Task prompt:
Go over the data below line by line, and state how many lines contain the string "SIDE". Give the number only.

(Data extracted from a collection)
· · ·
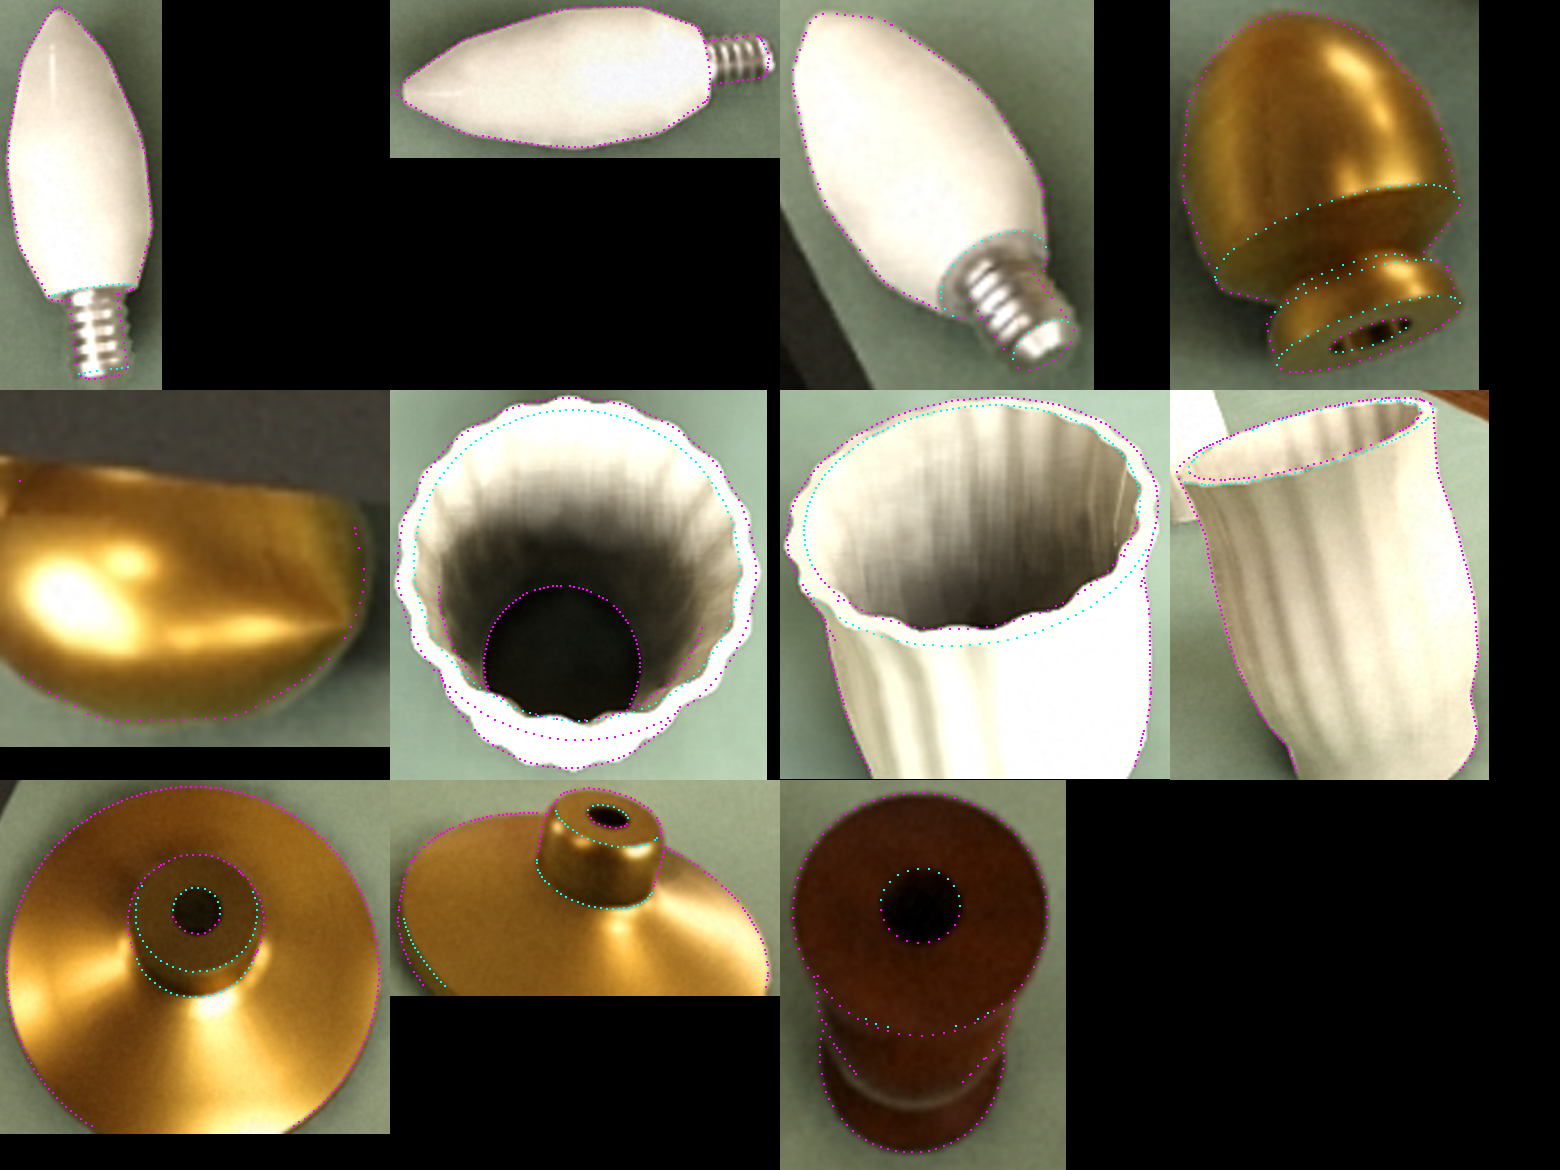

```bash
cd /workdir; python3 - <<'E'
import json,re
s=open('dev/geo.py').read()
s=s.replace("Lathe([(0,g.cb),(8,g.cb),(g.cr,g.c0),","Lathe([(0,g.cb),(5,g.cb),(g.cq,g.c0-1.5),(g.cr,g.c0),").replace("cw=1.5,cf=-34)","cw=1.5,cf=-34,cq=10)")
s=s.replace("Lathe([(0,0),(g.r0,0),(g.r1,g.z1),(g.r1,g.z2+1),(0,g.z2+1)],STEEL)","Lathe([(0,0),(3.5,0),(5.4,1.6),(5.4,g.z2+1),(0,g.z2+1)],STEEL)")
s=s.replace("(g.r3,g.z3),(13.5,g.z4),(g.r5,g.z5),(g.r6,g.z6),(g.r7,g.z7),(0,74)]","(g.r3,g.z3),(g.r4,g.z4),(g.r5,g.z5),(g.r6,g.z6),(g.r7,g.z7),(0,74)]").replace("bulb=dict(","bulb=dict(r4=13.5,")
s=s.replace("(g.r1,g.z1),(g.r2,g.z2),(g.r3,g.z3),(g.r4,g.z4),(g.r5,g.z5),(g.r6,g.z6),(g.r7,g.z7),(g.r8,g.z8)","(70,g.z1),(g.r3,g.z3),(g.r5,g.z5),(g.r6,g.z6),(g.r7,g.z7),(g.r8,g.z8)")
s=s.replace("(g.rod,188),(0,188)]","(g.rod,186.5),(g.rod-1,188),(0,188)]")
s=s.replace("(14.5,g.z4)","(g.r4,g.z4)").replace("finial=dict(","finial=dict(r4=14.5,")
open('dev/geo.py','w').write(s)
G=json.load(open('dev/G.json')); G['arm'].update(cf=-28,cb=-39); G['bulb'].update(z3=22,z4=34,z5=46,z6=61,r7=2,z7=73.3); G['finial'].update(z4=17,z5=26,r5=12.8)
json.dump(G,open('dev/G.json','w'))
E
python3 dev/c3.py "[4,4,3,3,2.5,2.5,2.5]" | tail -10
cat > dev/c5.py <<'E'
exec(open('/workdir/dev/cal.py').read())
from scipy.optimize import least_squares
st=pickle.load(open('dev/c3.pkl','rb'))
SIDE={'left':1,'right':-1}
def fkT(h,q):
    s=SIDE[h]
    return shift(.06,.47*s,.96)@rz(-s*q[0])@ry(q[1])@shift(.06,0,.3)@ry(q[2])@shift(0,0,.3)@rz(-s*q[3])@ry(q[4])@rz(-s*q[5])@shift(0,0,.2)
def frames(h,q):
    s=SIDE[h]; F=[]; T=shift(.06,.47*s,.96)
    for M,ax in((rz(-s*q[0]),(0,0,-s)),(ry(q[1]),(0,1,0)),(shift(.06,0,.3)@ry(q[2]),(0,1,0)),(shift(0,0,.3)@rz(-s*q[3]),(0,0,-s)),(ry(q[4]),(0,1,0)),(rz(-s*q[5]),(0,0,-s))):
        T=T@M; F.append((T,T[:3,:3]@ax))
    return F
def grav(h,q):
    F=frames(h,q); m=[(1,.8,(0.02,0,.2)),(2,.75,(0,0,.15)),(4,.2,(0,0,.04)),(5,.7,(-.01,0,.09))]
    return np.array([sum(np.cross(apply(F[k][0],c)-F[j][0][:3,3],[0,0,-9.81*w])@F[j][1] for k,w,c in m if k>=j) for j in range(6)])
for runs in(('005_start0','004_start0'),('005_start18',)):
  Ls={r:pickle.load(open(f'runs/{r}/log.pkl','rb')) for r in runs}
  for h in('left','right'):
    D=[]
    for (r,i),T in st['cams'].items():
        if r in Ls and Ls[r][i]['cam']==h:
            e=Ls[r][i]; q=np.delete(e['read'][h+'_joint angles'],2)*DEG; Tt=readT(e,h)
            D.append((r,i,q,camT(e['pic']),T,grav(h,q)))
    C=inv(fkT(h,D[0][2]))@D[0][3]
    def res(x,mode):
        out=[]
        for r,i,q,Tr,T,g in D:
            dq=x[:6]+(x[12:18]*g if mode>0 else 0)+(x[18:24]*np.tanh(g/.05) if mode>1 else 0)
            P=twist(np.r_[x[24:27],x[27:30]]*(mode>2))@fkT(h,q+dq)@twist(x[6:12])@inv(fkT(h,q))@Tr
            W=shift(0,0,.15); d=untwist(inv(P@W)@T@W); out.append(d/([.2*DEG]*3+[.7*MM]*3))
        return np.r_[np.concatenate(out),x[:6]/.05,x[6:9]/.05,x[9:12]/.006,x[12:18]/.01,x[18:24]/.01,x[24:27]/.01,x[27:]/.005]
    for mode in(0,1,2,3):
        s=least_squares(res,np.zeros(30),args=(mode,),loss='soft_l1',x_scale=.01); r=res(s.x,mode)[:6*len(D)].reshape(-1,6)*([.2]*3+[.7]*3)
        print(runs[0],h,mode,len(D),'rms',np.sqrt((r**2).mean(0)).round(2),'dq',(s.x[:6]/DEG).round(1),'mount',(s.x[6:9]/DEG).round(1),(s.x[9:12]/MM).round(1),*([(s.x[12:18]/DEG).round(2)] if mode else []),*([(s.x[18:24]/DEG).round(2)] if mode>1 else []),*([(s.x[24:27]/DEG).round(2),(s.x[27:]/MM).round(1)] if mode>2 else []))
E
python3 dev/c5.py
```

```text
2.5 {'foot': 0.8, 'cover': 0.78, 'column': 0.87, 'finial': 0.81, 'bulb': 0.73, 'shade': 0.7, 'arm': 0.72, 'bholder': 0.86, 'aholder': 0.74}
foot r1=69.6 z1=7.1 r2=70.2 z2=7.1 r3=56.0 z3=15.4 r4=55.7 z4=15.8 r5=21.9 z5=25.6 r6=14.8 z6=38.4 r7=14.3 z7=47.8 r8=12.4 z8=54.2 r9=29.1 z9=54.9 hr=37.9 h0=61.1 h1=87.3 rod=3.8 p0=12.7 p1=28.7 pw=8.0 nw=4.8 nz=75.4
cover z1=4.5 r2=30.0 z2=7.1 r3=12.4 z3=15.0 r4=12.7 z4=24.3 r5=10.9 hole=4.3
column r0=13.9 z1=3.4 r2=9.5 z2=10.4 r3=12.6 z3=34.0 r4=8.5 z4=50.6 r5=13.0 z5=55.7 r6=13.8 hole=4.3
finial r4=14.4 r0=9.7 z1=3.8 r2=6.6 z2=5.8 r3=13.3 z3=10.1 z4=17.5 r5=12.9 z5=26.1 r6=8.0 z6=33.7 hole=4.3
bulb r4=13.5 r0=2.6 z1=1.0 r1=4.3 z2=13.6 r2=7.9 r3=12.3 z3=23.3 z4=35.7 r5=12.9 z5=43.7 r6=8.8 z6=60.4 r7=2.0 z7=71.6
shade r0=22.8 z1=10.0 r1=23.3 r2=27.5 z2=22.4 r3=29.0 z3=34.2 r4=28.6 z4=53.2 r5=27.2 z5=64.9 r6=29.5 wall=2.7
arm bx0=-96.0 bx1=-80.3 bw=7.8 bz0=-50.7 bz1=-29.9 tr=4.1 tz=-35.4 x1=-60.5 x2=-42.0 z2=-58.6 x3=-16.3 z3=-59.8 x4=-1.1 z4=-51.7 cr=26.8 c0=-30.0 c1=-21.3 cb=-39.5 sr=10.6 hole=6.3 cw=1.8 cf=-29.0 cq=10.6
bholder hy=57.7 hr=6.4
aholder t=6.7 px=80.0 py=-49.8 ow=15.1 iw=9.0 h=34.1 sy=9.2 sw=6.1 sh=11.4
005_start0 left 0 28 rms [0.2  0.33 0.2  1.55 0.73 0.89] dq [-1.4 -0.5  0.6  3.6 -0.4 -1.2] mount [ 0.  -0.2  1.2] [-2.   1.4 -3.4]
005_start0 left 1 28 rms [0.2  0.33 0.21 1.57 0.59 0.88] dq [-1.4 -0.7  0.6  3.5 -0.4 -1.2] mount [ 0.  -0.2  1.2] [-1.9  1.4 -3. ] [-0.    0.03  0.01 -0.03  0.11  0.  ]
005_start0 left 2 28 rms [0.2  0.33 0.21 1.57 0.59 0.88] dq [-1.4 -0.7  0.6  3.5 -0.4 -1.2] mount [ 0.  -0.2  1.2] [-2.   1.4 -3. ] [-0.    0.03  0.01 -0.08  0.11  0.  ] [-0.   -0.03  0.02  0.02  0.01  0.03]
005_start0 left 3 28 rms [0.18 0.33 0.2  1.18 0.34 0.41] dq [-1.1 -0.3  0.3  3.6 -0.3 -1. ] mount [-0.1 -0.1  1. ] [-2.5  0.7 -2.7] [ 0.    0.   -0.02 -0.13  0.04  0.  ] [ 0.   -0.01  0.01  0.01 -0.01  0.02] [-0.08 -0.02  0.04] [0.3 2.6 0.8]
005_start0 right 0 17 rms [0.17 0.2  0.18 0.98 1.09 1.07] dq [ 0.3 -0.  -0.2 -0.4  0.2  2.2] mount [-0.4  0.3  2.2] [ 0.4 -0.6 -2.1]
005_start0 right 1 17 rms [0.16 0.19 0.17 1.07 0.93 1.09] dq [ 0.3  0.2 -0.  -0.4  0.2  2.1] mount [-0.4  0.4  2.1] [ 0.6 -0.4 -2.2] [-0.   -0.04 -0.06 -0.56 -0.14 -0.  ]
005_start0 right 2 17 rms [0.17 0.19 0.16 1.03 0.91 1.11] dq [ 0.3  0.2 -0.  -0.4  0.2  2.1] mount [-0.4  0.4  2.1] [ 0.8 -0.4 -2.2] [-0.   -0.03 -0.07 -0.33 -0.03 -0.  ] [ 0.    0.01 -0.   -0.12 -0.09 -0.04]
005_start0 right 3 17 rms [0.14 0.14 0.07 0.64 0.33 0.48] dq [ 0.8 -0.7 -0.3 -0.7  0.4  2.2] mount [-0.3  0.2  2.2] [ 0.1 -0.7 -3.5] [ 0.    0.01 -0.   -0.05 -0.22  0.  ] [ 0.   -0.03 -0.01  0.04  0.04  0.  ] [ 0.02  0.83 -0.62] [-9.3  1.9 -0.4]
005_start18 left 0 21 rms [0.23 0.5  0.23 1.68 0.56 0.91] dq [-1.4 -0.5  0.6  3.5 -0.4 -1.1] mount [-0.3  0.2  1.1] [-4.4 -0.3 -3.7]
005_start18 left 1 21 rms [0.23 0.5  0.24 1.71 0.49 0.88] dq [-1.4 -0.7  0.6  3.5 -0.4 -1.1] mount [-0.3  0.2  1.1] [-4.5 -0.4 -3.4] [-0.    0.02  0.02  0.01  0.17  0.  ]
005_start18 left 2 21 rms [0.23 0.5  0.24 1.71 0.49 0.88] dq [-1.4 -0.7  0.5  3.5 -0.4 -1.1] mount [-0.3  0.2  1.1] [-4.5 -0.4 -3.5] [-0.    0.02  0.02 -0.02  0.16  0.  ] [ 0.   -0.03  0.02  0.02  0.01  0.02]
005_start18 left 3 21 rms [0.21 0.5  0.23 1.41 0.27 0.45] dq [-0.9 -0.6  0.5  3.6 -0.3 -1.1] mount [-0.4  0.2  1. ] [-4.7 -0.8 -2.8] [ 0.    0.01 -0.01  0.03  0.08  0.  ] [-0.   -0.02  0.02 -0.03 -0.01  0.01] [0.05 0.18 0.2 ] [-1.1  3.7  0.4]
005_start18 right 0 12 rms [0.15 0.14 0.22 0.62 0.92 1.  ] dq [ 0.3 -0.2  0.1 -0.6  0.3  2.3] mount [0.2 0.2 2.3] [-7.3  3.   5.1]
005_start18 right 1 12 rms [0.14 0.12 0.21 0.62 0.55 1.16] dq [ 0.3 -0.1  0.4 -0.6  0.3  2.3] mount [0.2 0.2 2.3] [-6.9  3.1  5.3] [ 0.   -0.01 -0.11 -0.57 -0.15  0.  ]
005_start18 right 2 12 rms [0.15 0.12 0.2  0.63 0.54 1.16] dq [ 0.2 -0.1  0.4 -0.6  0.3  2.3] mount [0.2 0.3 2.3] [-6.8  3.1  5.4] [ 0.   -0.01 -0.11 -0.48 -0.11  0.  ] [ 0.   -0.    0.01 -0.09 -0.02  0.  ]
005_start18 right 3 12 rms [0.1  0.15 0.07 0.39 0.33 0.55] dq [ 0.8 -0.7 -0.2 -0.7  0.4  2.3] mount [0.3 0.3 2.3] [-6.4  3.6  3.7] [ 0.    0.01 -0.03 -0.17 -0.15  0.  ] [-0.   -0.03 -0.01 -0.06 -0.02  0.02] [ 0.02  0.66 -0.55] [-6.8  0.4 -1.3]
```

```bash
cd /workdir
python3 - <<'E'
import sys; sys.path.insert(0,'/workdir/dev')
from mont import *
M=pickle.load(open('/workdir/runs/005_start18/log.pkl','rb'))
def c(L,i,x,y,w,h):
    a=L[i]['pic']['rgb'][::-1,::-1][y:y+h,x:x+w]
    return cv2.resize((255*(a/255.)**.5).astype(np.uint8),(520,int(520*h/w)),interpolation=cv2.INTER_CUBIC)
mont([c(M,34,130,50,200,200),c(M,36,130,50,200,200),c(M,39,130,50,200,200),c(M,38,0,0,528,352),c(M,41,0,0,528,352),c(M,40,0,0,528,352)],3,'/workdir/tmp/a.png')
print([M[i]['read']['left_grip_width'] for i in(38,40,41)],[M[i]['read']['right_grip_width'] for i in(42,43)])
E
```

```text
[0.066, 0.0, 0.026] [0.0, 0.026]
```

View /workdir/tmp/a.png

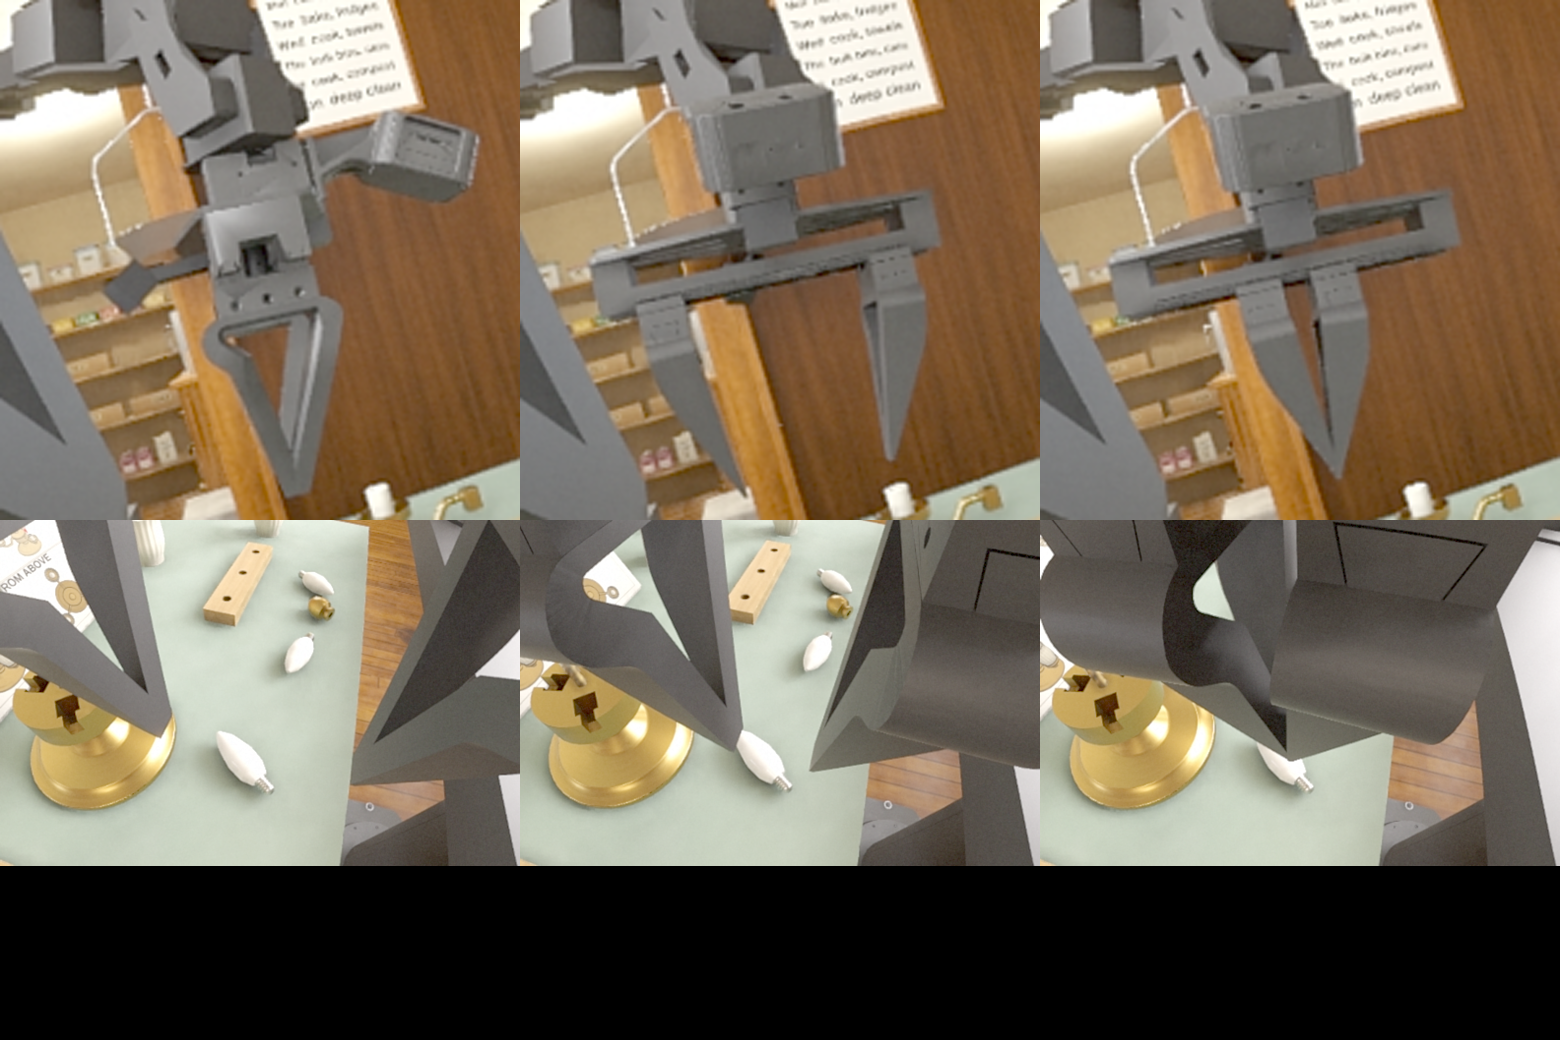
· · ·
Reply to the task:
3